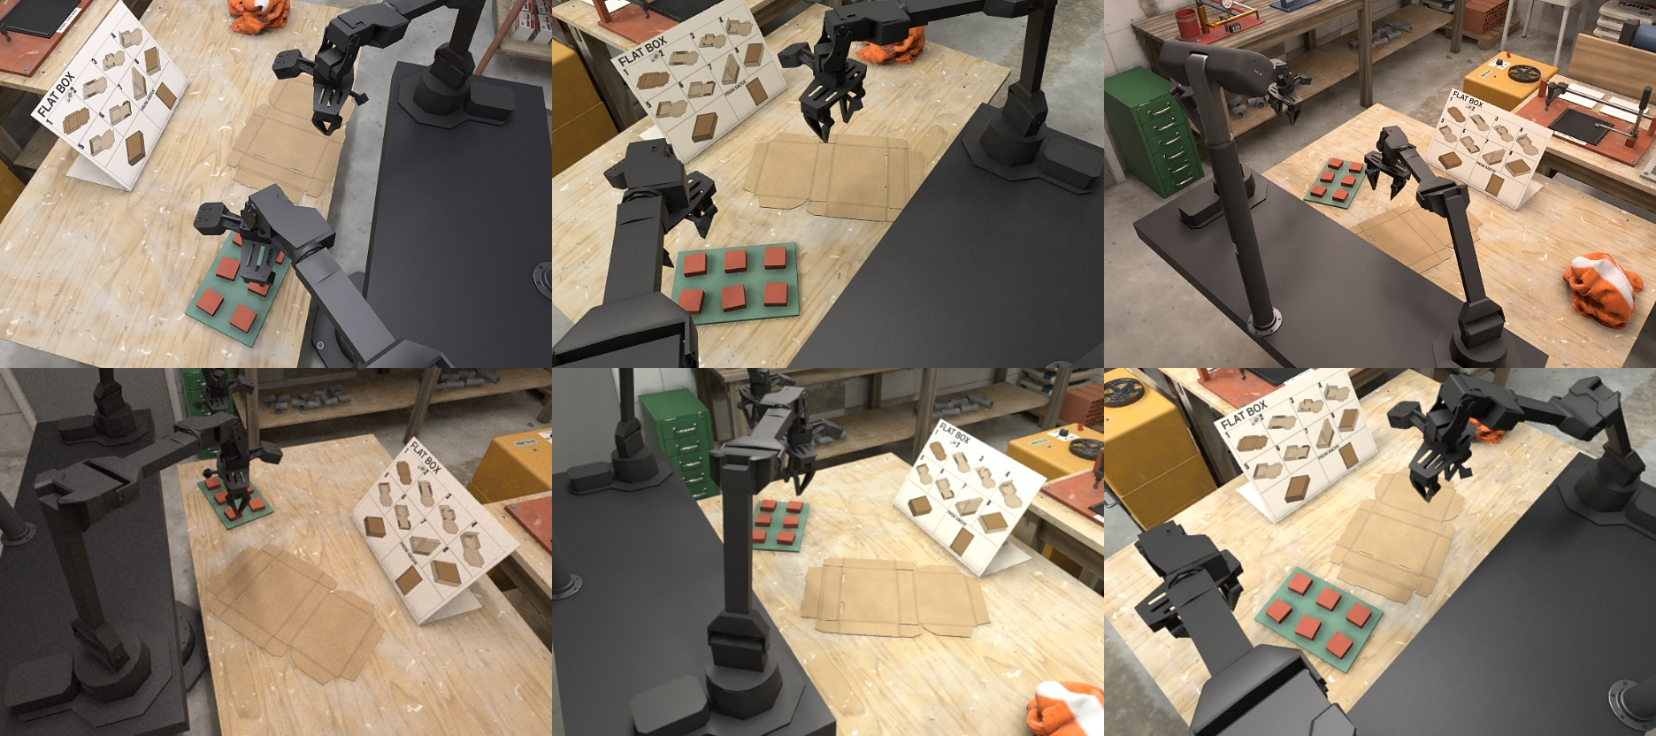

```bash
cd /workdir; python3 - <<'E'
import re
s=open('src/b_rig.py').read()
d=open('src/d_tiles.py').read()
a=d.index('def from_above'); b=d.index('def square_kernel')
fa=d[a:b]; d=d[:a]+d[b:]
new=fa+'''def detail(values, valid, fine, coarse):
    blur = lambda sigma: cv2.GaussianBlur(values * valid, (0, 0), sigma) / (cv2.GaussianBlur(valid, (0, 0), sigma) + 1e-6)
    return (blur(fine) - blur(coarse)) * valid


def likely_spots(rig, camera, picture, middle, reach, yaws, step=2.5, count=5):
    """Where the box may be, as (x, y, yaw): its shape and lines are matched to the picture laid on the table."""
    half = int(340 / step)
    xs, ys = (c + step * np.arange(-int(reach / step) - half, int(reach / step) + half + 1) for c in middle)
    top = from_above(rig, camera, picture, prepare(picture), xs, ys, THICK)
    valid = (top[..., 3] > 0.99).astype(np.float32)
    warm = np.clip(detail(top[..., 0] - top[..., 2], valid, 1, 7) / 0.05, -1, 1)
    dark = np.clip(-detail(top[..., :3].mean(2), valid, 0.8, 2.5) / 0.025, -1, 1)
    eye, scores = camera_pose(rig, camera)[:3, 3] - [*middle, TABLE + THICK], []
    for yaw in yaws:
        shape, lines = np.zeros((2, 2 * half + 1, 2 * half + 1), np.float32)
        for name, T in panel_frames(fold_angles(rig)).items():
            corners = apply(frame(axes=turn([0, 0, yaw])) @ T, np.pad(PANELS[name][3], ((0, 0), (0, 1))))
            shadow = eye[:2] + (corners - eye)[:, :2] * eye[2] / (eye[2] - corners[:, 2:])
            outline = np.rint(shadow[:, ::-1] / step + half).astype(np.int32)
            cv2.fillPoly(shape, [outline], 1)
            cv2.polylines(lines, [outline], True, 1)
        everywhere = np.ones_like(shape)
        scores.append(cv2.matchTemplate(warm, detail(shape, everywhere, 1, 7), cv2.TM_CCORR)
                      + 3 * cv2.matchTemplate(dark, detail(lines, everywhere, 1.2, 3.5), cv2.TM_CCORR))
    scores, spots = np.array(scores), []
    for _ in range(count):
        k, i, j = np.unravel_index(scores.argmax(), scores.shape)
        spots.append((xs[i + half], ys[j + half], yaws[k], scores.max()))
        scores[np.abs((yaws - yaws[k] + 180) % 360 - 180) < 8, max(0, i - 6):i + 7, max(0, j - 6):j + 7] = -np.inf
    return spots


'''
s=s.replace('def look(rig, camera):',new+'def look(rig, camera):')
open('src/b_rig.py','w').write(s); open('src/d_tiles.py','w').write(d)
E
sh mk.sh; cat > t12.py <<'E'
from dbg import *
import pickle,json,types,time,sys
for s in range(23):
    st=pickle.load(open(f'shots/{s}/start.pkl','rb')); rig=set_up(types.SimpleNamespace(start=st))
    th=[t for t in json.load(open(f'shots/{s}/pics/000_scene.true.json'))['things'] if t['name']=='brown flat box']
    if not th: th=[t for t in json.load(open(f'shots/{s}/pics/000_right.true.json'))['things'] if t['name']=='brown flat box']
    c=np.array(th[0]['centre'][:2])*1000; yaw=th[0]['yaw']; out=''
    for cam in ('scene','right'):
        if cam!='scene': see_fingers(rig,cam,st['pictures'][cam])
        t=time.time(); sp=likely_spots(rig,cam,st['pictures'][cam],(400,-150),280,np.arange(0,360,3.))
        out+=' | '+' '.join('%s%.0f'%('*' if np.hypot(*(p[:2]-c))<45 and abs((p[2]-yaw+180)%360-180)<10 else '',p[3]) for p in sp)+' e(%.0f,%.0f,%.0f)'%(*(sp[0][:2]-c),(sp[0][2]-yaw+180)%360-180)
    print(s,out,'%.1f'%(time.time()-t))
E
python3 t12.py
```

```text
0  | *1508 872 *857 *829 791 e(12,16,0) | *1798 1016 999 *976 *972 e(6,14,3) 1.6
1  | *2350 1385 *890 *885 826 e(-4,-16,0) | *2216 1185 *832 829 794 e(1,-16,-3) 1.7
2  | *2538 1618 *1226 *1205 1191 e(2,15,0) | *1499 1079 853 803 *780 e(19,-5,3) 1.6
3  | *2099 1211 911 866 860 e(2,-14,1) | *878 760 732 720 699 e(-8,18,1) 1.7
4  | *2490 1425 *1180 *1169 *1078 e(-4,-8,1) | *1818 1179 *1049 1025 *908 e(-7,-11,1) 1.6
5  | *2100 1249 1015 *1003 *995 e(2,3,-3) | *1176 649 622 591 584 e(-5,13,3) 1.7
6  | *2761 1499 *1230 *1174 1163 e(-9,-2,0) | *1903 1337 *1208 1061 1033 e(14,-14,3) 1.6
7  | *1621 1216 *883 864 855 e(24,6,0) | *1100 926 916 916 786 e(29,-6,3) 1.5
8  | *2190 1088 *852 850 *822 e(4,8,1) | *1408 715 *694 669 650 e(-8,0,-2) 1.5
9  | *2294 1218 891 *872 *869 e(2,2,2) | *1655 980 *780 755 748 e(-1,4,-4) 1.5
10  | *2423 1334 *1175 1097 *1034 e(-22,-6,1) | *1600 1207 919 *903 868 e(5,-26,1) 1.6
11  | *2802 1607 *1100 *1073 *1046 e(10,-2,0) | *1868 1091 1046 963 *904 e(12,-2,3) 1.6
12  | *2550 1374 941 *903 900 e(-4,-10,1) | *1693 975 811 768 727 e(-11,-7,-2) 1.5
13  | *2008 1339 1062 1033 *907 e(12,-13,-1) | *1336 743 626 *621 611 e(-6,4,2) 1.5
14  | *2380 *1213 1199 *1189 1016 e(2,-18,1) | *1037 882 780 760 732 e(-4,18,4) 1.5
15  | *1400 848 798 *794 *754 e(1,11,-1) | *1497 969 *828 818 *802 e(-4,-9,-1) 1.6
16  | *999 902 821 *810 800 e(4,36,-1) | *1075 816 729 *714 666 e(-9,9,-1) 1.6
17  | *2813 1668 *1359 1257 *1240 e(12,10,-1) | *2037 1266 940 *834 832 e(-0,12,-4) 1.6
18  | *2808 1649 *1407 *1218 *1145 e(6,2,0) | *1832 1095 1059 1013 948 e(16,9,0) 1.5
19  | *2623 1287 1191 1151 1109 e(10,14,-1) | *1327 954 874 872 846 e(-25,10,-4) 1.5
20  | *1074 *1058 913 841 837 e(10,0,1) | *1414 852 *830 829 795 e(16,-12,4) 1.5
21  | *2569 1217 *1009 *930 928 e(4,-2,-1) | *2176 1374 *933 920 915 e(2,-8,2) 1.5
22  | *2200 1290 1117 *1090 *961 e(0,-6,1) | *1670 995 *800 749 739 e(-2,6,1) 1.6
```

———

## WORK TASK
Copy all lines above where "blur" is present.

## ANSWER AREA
    blur = lambda sigma: cv2.GaussianBlur(values * valid, (0, 0), sigma) / (cv2.GaussianBlur(valid, (0, 0), sigma) + 1e-6)
    return (blur(fine) - blur(coarse)) * valid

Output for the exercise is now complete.